N7 wasn’t safe. That much had become clear long ago. The Euphorion may have been boring, but there was no blood, no violence. Too many died exiting hyperspace for me to even wrap my head around. We had survived a… mass extinction, but now every day there was something new. A bite, a burn, a cut, an illness.
I couldn’t wait for the Imperium to respond.
Maybe I could leave. Maybe Nicole and I could go to a different planet, one where no one bled or got sick. Tobias was wealthy; his whole family was. They lived in luxury on a core world. Probably in a mansion or something, with big fluffy beds. Maybe we could just turn around and go back where we had come from.
The emptiness in all of that is that I didn’t have a home.
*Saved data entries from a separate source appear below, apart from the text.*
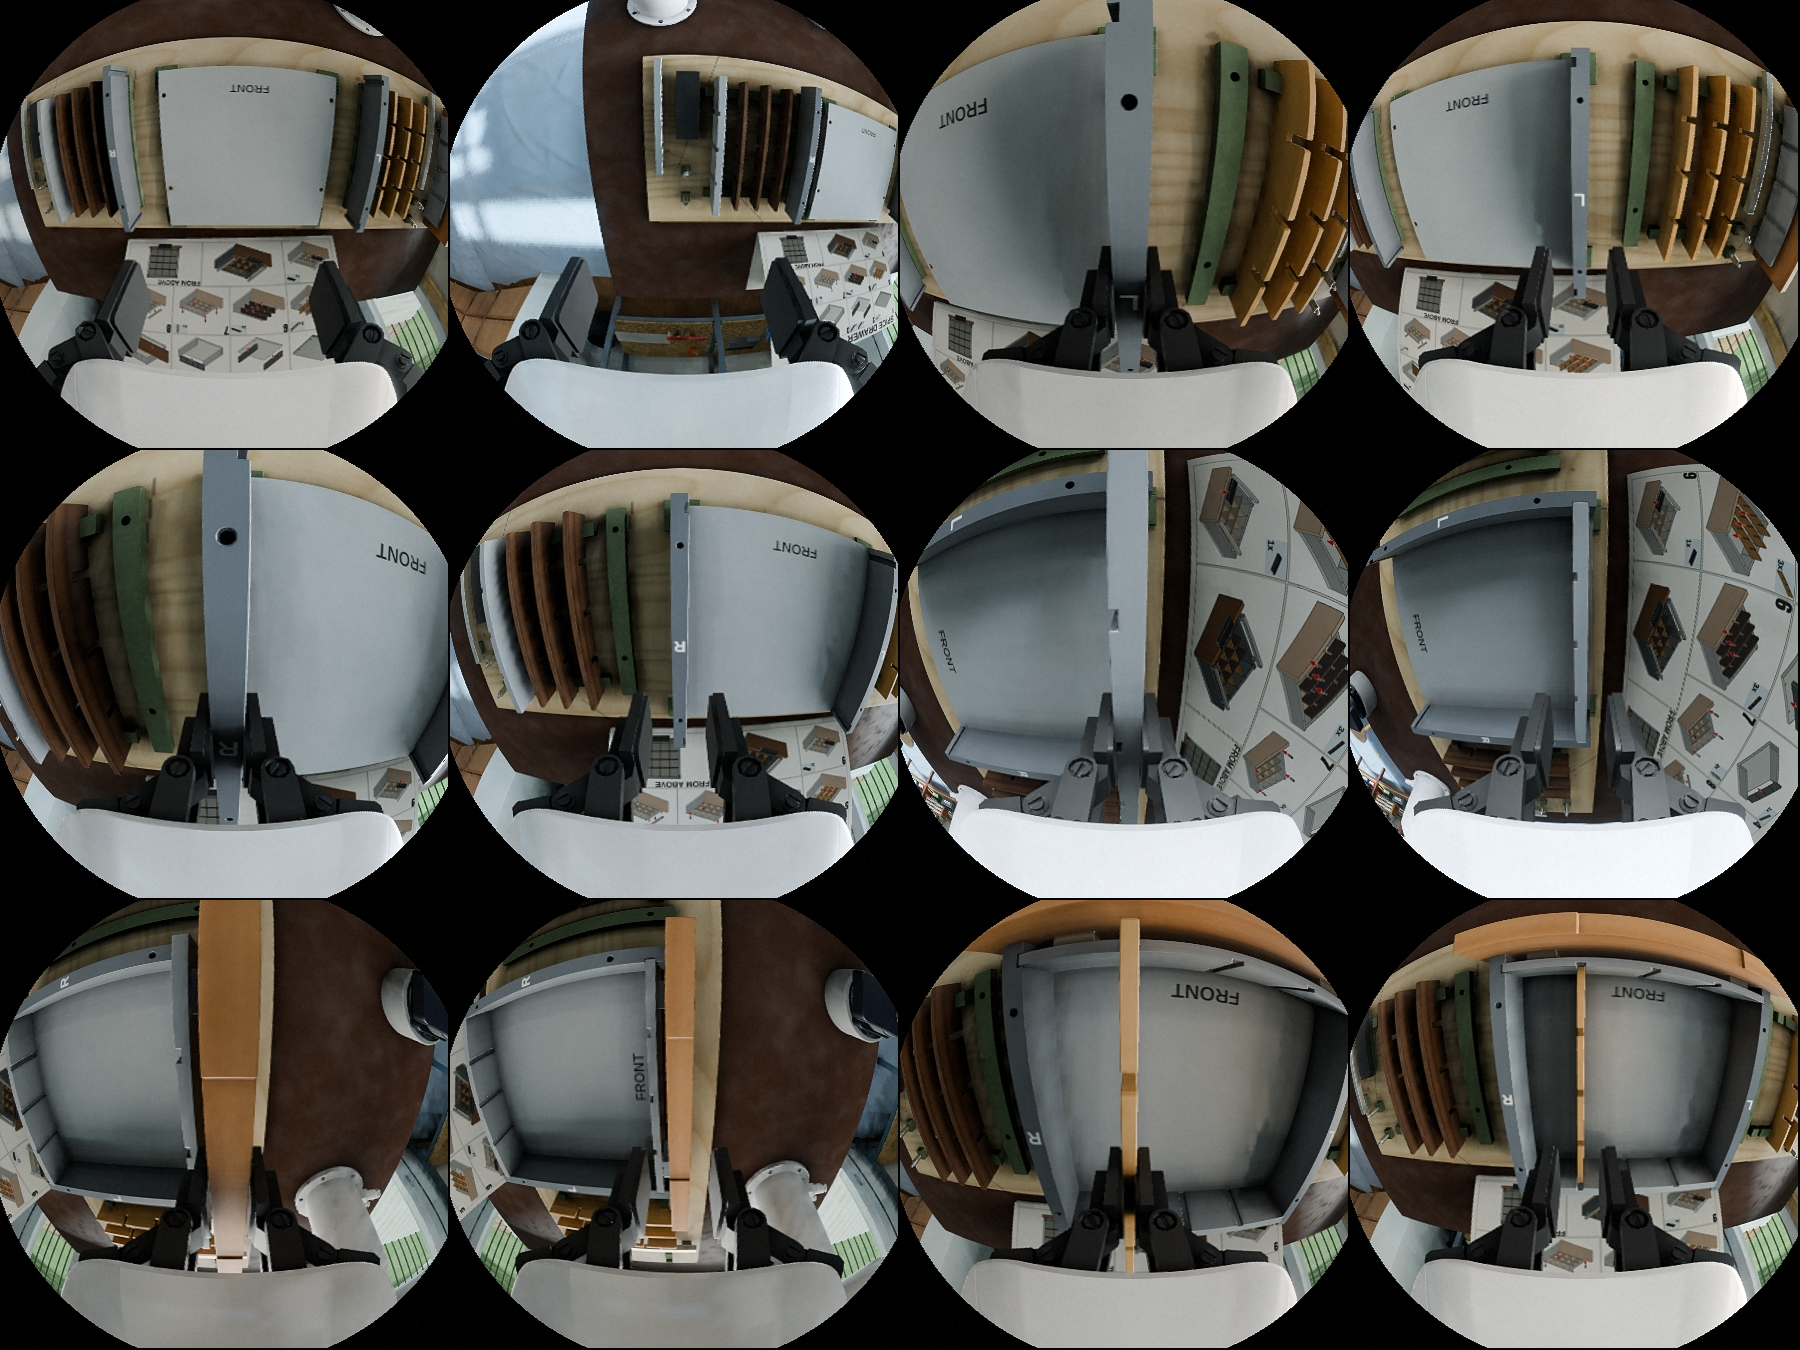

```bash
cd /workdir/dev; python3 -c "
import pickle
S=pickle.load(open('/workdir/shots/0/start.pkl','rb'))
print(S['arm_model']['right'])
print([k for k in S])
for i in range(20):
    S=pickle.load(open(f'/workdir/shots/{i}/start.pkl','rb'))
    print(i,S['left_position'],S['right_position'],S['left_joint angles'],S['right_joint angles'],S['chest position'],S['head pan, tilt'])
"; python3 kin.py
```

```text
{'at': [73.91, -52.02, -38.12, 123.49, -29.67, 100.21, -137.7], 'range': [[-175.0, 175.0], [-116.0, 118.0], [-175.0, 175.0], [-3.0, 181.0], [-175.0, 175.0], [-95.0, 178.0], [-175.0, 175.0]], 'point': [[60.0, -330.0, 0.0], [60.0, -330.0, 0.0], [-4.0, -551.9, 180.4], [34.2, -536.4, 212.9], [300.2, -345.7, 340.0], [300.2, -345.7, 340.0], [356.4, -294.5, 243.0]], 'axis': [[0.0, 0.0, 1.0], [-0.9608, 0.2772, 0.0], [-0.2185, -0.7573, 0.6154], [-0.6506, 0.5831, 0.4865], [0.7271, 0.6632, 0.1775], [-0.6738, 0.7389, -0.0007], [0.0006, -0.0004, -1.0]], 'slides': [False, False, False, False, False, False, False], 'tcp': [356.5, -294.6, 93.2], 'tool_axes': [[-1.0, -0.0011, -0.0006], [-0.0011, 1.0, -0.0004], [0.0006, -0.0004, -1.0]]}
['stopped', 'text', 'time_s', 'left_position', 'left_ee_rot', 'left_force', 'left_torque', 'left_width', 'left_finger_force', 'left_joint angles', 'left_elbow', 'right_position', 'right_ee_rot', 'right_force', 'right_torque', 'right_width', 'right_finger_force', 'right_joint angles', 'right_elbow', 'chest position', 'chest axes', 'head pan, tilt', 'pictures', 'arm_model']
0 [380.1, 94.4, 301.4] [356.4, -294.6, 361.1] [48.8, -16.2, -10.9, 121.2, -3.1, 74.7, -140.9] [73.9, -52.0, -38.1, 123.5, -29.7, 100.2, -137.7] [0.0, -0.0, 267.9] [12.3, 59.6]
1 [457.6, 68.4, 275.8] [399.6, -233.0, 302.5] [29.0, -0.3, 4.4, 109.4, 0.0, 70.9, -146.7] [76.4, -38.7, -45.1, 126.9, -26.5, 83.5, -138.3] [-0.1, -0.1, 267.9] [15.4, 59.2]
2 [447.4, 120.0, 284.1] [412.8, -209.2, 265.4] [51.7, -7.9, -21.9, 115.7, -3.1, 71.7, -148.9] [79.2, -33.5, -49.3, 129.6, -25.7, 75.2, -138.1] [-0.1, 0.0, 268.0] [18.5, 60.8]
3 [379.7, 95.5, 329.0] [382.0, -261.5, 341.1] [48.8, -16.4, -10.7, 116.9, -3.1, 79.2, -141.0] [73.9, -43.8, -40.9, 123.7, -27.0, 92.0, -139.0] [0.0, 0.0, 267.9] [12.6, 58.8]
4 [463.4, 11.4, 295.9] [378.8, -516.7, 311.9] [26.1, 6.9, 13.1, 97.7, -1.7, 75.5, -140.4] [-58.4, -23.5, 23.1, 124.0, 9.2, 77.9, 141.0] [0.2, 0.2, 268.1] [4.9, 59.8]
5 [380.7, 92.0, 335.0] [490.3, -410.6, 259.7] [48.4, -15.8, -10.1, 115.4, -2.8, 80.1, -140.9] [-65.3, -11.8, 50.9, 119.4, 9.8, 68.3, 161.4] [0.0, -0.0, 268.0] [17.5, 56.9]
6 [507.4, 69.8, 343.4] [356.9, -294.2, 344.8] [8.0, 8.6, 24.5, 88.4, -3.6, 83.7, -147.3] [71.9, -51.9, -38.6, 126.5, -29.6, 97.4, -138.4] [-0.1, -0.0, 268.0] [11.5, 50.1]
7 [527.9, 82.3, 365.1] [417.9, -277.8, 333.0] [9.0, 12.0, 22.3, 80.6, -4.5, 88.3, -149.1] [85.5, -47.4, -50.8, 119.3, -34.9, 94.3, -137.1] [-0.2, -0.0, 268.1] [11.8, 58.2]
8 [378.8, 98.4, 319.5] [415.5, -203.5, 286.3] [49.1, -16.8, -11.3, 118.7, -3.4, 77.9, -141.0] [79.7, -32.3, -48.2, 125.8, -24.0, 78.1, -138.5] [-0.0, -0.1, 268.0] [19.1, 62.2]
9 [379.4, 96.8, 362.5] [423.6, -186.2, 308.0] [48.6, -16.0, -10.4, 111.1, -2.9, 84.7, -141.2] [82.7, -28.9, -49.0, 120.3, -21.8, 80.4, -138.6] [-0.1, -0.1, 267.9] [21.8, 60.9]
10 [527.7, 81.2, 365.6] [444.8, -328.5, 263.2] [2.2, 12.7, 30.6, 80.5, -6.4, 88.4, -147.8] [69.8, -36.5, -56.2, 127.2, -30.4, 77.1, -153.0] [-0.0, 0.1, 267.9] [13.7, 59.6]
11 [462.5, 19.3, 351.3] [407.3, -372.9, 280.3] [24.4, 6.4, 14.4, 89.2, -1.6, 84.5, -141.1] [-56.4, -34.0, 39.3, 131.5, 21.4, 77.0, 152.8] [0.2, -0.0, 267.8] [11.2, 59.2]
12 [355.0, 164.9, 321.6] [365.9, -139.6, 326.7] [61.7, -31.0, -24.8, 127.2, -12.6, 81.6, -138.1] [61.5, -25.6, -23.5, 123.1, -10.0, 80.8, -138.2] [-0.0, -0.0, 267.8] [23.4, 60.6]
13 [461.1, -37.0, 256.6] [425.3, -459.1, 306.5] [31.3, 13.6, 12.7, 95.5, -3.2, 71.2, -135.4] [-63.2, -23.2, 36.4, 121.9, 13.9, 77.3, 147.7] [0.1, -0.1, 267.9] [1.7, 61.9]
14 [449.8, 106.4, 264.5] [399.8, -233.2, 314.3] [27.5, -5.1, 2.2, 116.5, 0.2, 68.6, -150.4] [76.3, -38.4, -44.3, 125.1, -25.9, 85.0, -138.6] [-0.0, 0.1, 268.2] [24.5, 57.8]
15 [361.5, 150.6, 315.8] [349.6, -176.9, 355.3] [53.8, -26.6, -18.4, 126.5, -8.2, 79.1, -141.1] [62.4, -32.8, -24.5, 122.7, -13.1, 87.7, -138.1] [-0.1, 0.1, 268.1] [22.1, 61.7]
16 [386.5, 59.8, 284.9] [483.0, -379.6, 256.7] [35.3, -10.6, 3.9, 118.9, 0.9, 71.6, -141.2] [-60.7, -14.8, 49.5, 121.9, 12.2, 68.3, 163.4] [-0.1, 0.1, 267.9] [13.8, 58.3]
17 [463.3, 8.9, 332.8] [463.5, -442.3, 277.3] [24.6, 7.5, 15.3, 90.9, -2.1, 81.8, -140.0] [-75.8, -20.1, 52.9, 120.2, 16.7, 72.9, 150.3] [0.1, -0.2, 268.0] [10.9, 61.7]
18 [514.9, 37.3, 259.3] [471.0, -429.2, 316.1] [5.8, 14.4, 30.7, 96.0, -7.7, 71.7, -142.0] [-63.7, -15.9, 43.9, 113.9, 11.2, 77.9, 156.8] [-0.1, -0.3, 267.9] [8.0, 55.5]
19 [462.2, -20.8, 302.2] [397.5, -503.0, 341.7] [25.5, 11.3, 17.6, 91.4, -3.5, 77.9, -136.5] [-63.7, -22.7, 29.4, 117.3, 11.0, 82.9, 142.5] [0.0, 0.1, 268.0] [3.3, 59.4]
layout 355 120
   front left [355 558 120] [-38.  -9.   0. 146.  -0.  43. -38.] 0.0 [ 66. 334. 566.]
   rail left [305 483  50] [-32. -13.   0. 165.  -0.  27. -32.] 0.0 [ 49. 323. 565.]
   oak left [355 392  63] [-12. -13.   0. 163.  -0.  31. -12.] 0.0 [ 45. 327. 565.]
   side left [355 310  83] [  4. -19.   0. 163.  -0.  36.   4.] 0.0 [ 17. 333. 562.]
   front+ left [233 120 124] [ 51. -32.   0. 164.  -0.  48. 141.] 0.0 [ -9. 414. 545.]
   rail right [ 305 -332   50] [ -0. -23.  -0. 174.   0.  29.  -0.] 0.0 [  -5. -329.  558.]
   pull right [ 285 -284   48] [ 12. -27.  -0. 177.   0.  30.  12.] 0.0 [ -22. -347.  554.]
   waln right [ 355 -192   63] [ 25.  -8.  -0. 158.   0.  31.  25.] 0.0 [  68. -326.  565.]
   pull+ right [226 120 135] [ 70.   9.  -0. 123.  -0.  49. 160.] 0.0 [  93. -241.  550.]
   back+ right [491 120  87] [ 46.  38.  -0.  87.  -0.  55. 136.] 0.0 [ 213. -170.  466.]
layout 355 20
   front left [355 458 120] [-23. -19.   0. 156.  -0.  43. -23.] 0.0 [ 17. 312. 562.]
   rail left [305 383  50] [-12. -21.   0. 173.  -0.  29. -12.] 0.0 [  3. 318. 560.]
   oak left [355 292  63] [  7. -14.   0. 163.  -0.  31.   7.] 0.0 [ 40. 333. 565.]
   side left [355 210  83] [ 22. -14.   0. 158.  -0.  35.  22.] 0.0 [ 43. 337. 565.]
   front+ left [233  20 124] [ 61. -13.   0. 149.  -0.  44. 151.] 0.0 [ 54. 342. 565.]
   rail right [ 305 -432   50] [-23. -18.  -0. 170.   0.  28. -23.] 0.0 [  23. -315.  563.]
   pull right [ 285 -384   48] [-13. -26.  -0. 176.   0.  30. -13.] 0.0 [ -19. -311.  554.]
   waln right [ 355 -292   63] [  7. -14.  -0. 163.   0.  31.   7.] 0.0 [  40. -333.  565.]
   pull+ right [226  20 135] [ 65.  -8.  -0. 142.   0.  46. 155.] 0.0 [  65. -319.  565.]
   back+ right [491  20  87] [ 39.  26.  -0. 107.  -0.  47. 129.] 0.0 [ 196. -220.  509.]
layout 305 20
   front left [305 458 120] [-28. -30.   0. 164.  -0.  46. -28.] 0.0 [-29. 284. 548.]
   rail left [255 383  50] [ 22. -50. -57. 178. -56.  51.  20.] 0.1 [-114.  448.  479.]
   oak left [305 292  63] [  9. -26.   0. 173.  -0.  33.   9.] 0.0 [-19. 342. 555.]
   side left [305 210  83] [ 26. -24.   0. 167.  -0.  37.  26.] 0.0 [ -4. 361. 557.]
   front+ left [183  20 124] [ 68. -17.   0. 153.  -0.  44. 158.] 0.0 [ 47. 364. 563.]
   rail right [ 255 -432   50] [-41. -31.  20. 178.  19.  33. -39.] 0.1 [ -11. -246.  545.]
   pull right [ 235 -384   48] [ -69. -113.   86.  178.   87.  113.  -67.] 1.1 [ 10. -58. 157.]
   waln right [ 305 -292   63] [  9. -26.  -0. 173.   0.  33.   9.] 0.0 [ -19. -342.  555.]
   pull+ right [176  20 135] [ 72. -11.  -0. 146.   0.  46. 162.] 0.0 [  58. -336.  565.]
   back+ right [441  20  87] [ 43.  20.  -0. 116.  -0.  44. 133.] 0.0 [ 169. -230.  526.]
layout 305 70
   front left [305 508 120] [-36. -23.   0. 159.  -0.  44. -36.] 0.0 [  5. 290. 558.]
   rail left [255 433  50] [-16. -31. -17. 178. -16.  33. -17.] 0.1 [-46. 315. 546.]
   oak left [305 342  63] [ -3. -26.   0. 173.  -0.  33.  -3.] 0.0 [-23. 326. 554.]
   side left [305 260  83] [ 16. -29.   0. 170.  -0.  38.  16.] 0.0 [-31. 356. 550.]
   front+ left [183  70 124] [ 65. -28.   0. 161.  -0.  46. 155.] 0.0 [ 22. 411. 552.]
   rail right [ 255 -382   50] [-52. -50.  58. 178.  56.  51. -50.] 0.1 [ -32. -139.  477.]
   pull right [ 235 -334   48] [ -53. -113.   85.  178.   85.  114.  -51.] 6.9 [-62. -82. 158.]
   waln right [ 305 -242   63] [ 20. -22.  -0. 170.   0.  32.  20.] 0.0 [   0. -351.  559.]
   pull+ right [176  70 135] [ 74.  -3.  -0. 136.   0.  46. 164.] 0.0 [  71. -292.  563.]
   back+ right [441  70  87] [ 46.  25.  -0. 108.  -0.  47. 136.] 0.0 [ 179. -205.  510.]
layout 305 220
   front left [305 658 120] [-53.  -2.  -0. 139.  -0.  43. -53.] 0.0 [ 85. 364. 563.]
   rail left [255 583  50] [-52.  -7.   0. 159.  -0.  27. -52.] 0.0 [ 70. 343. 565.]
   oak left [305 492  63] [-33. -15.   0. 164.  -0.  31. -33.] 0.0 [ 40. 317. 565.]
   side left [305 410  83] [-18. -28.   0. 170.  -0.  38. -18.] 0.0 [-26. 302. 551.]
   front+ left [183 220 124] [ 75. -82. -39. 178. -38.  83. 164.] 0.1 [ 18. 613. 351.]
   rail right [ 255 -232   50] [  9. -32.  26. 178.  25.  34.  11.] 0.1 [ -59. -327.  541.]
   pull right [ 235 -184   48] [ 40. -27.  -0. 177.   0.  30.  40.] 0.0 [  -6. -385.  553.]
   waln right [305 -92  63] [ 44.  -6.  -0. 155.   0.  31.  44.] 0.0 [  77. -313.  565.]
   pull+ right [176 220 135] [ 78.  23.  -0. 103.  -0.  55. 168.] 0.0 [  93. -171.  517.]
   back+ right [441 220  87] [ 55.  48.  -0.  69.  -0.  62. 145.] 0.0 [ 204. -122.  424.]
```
I couldn’t… I couldn’t even remember the name of the planet we had lifted off from. It was nothing but a short, confusing blur before the familiar cold steel of the Euphorion.
But anywhere would be better than here. I wasn’t built for any of this. I was created to look pretty and… fuck.
What a horrid thing I was.
There was no going back, was there? I knew there wasn’t. But I didn’t know what else to hope and dream for. I had come so close to death I couldn’t do it again.
I had never known the thing people craved when scared. Nicole was my little beacon through all of this, but it still wasn’t safe. We were in this together. And as comforting as she might be, she could die too. We could all die.
Maybe I could just squeeze myself into a mollusk shell and hide from it all.
Well… I couldn’t exactly do that, but maybe there was more than one reason to find a better host.